First, I’m guessing they’ll break it down into two ten-episode “seasons” as they have done with Lucifer’s sixth and final run. Second, most importantly, in terms of Manifest maintaining its value as a popular sci-fi show now associated with Netflix, this final season gives the show closure. Season three absolutely ended on a cliffhanger. As such, obviously, the viewers who tuned into the show either on NBC or on Netflix were left hanging and thus left with an incomplete story.

That’s not unusual for network or cable television. Even Netflix isn’t above canceling a show (like Teenage Bounty Hunters) which ends its “final” season on a cliffhanger. But Manifest, which stars It stars Melissa Roxburgh, Josh Dallas and Athena Karkanis, is popular and currently an incomplete story. Both in terms of the folks who will check out the final 20 episodes right when they air and those viewers who will “discover” the show in the future, this “final season” will allow the show to be a complete narrative with a beginning, middle and end. There’s really no downside here, at least not in the short-term.

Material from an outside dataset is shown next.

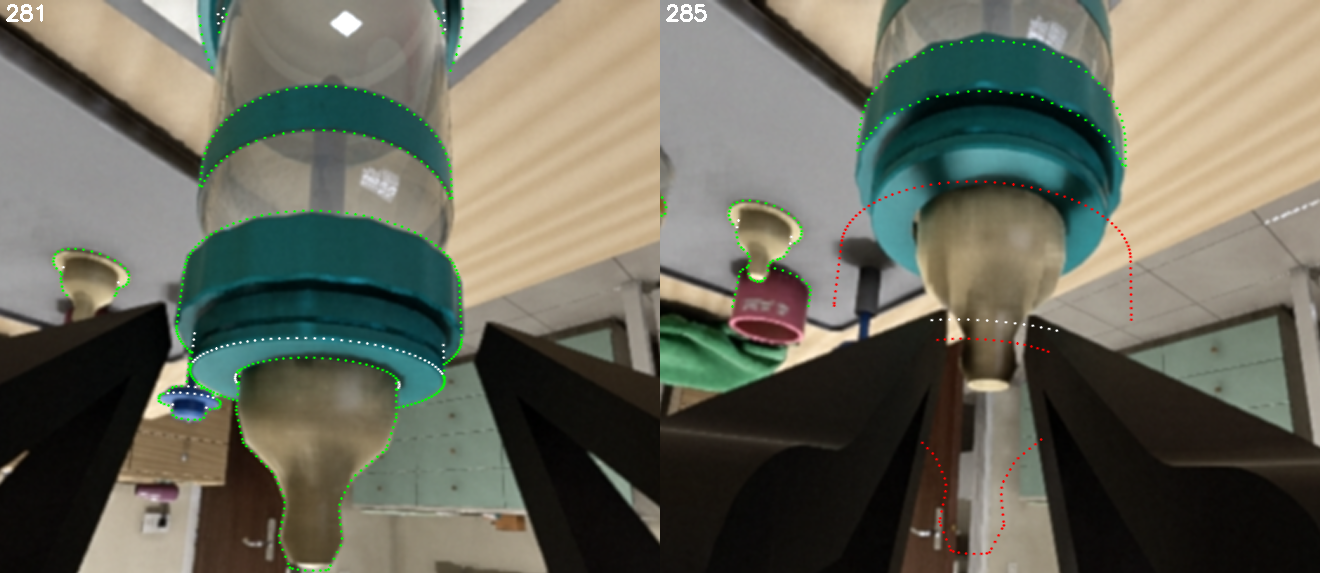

Even if Netflix has mostly gotten out of the “save our TV show” business, the sheer size of the viewership offered up by Manifest was impossible to resist. That’s especially true when giving the show a proper ending would allow it to potentially become a perennial fantasy favorite like Lost, The X-Files or Buffy the Vampire Slayer. It doesn’t mean that Netflix is back to being your television savior (sorry, Earpers). In this case an accidental smash with an incomplete narrative has led Manifest to join the likes of Lucifer and Cobra Kai, the latter of which was just renewed for a fifth season.